That’s right, Howard, we now have the right to sass back. The Internet is a wonderful thing. It’s the greatest amplifier of free speech since the invention of moveable type, and it has effectively nullified the power of the media gatekeepers. All of us now have the power to “riff off,” meaning we can answer and even contradict the “objective reporting” of sanctimonious journalists from our own little bully pulpits.

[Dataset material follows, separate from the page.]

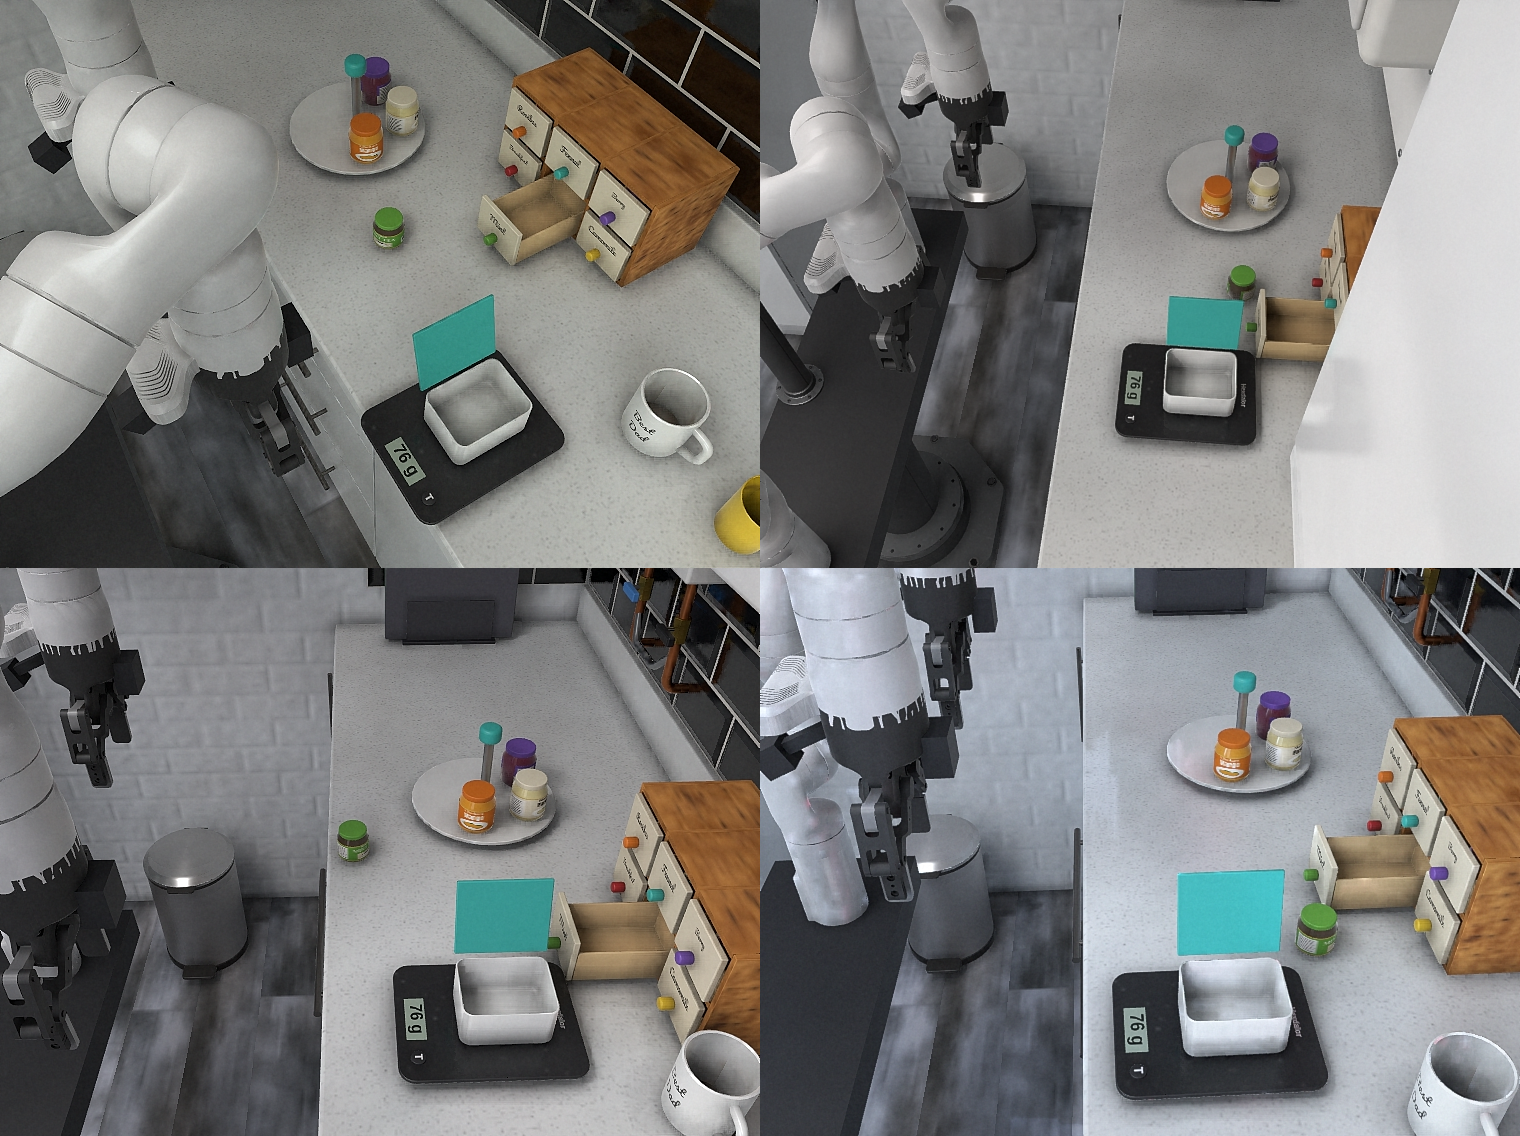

Howard is so convinced that the ideological narrative he and his pals have been flogging all these years is “news” that he becomes a caricature of himself:
Naturally, those who grew up as analog reporters wonder: Is journalism becoming a popularity contest? Does this mean pieces about celebrity sex tapes will take precedence over corruption in Afghanistan? Why pay for expensive foreign bureaus if they’re not generating enough clicks? Doesn’t all this amount to pandering?
It’s incredible, really. He’s been living in an echo chamber for so long that he can actually write stuff like that with a perfectly straight fact, and, I don’t doubt, actually believe it himself. So “corruption in Afghanistan” is “news,” is it? Anyone who takes that line seriously is:
a. Suffering from a prolonged case of sleeping sickness
b. A university professor in the humanities
c. A “serious reader” of the WaPo, or
d. On drugs
Corruption in Afghanistan “news,” after we’ve been getting a steady diet of it on the dead tree media for years, in spite of the rampant corruption in every other country in the region, in spite of the abundant corruption in every major country in Europe, and, more to the point, the rampant corruption right here at home? “News,” Howard? I think not. Put it in Category a (ideological narrative), Subcategory b (antiwar propaganda). You and your pals have a right to an opinion, and we’ve been familiar with your opinion concerning wars you don’t consider “just” ever since the Vietnam era, but the days when you could fob that narrative off as “news” are over, and we’re all the better for it.
Howard concludes his piece with some lugubrious observations to the effect that Obama is more popular overseas than he is at home, no doubt because the many alternative sources of information we now have at our command interfere with WaPo’s ability to “accurately” inform us about him.
It’s unfortunate you have to put up with the indignity of worrying what the search engines think about you, Howard. It’s a competitive world, and if you can’t compete you’ll have to close up shop. I suspect you’ll be surprised at how little you’ll be missed.
What’s been astonishing to me, at least ever since the runup to the 2000 elections, is the Press’s treatment of scandal.
It’s been known since the beginnings of newspapers that scandal — or, perhaps better — sensation grabs “eyeballs”. The Press, by their relentless suppression of scandal related to Democrats and equally relentless promotion of Republican misdeeds, throw half the potential sensation in the dirt. Actually, it’s more like three-quarters, because Republicans are boring. Teh Newz has to go to extraordinary lengths to whip minor matters into a noticeable froth.
You do at least have to grant them the courage of their convictions. They’re clearly prepared to ride that horse ’til it founders and dies.